Sunday, December 24, 2017

Trump taxes Harvard

Trump taxes Harvard

Bwa ha ha.

Under the Tax Cuts and Jobs Act, Harvard will have to pay taxes next year on that $37 billion endowment it has.

For centuries, Harvard has solicited tax-exempt donations from the wealthy under the guise of funding the university. But instead of just building buildings or covering operating costs, Harvard invests the money, and the money has piled up.

That's good for the people who get paid to invest the money.

But was that the intention of the donors?

While the university sits on $37 billion, undergraduate students are paying $63,025 a year for tuition and room and board.

Republicans decided to tax Harvard's earnings on the endowment. The howling is long and loud.

From Politico:
Under the bill headed to President Donald Trump’s desk the most well-to-do private universities would have to pay a 1.4 percent tax on earnings from their endowments, which are largely built on donations from prosperous alumni and enhanced by investments. Although scrutiny of wealthy college endowments has grown in Congress in recent years, the reality of the new tax has left higher-education leaders reeling.
Any private university with endowments worth $500,000 per student or more would have to pay a tax of 1.4 percent on the endowment's earnings. Depending on how the numbers are run, higher education groups estimate that about 30 colleges would be subject to the tax. The Joint Committee on Taxation has said it expects the tax to raise a hefty $1.8 billion over the next decade.
That was written before Trump signed the bill.

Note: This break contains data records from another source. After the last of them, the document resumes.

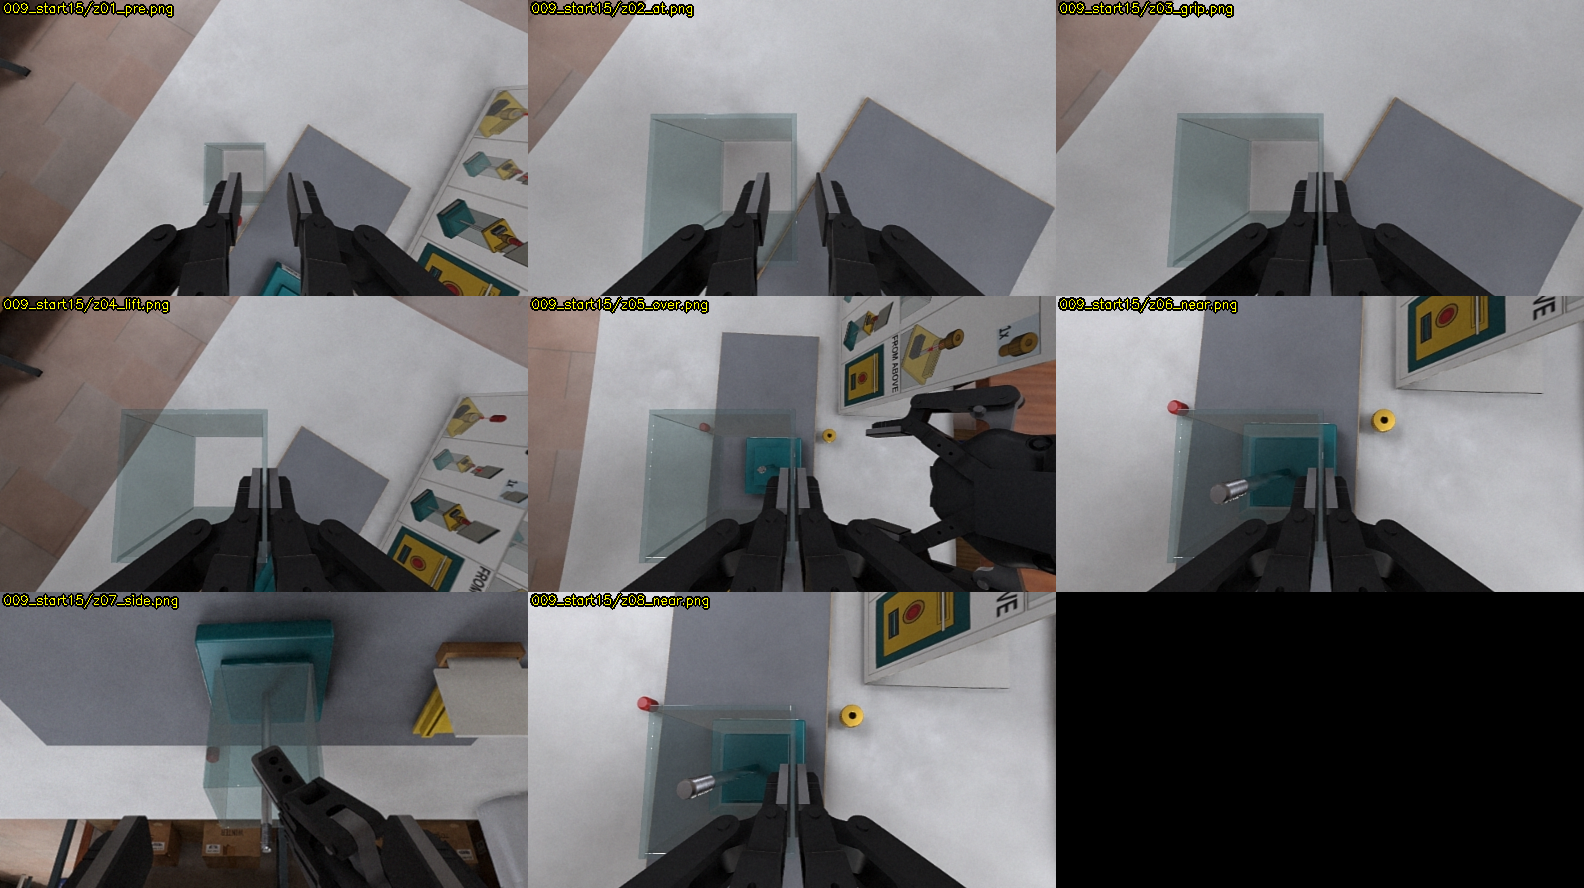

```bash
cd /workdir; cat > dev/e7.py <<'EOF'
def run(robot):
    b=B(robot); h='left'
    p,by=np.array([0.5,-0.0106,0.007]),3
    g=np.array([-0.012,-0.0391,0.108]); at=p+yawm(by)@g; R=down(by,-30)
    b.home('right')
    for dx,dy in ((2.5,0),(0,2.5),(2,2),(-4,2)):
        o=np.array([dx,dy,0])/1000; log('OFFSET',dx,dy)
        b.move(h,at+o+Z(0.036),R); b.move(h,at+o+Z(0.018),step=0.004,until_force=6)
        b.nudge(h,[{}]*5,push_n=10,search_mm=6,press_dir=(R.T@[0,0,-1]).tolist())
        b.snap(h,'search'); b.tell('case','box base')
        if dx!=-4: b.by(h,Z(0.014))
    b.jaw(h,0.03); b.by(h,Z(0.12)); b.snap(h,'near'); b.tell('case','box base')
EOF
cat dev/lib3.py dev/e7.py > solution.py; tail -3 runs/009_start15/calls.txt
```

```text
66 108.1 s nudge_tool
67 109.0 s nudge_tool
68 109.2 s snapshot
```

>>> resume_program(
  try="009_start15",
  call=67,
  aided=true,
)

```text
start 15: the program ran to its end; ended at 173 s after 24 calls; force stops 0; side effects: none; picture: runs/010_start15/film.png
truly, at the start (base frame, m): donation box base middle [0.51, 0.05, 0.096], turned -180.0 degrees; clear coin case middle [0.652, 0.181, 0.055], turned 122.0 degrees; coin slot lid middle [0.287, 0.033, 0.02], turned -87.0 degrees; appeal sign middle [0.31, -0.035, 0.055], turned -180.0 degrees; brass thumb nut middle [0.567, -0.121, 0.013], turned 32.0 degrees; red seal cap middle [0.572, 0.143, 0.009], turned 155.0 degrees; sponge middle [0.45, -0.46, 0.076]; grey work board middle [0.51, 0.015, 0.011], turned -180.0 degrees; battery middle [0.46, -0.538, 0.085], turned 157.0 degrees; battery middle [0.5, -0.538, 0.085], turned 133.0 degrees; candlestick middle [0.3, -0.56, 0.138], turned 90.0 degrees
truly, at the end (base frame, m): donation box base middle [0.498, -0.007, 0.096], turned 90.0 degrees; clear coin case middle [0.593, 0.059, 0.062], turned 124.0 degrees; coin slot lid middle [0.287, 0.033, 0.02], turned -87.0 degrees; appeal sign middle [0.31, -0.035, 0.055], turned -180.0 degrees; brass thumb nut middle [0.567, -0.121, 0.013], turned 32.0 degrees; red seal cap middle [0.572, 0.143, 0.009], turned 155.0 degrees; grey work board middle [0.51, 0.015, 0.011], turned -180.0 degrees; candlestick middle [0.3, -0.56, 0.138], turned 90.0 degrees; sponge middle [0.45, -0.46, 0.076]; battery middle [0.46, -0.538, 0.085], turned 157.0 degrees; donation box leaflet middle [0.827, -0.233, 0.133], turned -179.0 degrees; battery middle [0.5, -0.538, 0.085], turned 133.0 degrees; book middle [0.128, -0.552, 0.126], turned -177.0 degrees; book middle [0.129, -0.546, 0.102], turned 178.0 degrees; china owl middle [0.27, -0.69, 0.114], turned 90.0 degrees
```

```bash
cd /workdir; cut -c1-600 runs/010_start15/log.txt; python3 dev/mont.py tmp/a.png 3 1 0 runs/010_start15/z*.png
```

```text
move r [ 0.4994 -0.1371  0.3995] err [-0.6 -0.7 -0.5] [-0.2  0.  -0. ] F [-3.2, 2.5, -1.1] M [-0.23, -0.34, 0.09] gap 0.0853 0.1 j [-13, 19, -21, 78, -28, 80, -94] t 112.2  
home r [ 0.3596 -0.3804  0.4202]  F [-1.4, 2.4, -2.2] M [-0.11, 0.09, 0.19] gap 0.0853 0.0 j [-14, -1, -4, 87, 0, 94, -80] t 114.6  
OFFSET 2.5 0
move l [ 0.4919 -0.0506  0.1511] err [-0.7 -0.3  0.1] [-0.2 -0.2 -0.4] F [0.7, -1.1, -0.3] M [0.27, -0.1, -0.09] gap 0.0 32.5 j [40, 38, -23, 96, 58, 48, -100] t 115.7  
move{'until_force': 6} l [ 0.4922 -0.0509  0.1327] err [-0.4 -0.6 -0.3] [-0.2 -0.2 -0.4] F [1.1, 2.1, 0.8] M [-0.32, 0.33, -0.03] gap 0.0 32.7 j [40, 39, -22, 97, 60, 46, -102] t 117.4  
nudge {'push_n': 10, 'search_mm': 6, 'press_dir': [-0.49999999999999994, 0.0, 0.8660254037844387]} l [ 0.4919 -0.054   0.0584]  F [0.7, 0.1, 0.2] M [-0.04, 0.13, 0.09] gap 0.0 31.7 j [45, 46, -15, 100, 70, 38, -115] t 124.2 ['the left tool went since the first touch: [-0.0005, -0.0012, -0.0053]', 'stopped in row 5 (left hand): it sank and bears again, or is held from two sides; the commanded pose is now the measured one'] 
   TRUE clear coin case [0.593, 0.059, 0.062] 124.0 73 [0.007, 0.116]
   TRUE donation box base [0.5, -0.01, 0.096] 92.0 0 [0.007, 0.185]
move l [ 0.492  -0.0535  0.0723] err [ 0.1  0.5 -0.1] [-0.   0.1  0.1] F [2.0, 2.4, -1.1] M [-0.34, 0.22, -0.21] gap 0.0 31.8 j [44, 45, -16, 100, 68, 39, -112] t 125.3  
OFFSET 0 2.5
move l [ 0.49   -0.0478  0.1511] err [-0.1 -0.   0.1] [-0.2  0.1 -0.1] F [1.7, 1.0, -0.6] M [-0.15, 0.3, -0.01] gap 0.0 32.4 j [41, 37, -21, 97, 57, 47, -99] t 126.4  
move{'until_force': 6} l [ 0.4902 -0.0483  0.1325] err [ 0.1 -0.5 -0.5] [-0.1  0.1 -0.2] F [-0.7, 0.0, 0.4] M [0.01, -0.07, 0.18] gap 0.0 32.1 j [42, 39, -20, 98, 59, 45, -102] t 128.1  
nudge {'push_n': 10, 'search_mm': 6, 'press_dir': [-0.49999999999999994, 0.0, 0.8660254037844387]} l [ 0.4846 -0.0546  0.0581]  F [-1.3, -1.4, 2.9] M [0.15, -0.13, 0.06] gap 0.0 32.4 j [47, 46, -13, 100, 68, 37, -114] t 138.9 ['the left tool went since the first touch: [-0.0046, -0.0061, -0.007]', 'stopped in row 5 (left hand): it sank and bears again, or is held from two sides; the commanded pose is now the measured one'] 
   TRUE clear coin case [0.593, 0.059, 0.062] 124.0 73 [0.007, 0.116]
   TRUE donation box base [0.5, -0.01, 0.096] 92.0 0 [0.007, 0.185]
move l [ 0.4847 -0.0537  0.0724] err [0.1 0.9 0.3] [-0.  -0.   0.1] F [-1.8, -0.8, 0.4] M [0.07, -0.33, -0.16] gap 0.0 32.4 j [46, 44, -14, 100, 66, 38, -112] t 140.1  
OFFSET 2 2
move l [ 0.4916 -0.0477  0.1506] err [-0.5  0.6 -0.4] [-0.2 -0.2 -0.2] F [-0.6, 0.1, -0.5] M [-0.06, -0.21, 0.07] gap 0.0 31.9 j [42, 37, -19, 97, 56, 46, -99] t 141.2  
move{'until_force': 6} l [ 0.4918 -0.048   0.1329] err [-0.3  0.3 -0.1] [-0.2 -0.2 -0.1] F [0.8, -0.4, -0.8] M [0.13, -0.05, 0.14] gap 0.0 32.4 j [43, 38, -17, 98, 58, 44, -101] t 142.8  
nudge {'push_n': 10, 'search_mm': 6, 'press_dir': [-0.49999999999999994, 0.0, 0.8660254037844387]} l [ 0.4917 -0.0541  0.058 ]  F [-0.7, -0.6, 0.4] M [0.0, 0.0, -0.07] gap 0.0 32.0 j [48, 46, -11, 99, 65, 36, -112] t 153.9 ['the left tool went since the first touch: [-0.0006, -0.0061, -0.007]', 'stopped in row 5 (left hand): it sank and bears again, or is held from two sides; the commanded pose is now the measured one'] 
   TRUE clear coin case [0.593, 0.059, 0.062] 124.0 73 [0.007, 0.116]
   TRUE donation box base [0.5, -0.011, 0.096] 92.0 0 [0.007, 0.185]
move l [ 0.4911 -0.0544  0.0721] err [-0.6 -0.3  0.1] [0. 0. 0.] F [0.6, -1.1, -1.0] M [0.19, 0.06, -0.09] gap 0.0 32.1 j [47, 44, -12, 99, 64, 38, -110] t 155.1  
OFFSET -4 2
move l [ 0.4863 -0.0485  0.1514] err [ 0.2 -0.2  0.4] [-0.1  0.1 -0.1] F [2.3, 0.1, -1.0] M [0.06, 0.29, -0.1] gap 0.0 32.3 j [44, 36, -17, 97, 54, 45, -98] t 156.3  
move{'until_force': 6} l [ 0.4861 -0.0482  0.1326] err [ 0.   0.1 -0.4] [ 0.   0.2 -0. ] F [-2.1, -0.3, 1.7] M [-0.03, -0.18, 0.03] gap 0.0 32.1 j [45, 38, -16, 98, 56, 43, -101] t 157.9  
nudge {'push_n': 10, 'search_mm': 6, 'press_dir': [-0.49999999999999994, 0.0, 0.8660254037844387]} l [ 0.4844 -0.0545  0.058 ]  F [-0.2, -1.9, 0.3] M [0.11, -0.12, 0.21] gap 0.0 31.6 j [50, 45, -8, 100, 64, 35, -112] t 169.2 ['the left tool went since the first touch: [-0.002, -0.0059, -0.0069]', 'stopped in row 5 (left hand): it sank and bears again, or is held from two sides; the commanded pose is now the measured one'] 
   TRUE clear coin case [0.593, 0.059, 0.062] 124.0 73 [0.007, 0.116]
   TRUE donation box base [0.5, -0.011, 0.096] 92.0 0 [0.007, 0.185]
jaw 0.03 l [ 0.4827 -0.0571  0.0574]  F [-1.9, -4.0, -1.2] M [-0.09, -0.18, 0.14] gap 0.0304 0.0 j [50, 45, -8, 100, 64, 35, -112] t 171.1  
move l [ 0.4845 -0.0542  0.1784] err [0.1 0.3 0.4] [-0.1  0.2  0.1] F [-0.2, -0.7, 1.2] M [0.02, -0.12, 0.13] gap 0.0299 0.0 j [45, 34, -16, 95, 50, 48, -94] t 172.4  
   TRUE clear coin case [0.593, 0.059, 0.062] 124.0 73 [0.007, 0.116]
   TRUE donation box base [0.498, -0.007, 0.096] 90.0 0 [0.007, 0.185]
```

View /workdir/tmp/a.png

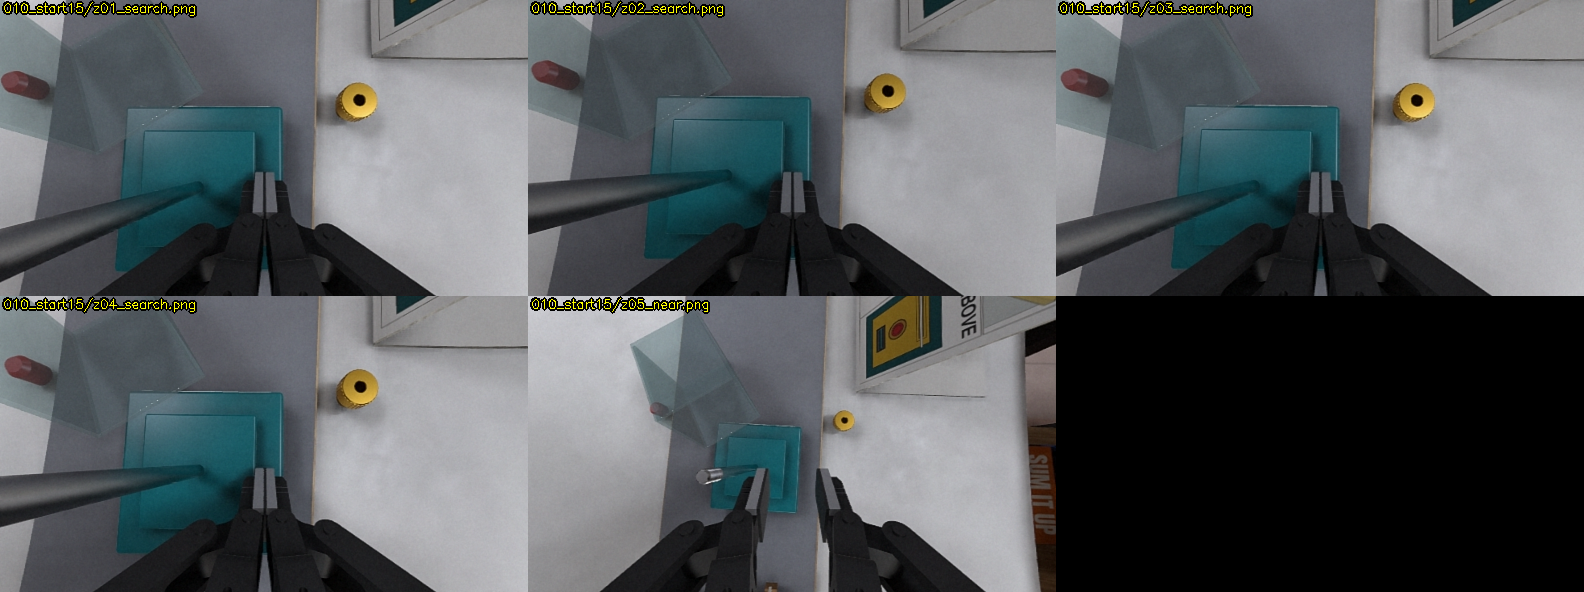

Harvard is sitting on more than a half-million dollars per student, and it dares complain about a 1.4% corporate income tax?

Every other corporation in America is paying 15 times that under this new law. That's down from 35%.

Of course thousands of tax-exempt corporations exist, and most of them liberal and pushing a Marxist agenda while refusing to pay taxes to support their Marxism.

University of Texas at Austin President Gregory Fenves told Politico: "Once the precedent is set ... it may start out small, but over time, it could grow."

I hope so.

Karin Johns, director of tax policy for the National Association of Independent Colleges and Universities, told Politico: “It’s hard for our colleges to prepare for it. We’re going to have to wait and see. It’s really just more of a punishment because they don’t like our sector.”

What's so hard to prepare for? Harvard and the rest are making millions each year and banking it. Just take the money out of that savings account. After all, the university already pays fees to the Harvard Management Company. All the colleges pay endowment managers.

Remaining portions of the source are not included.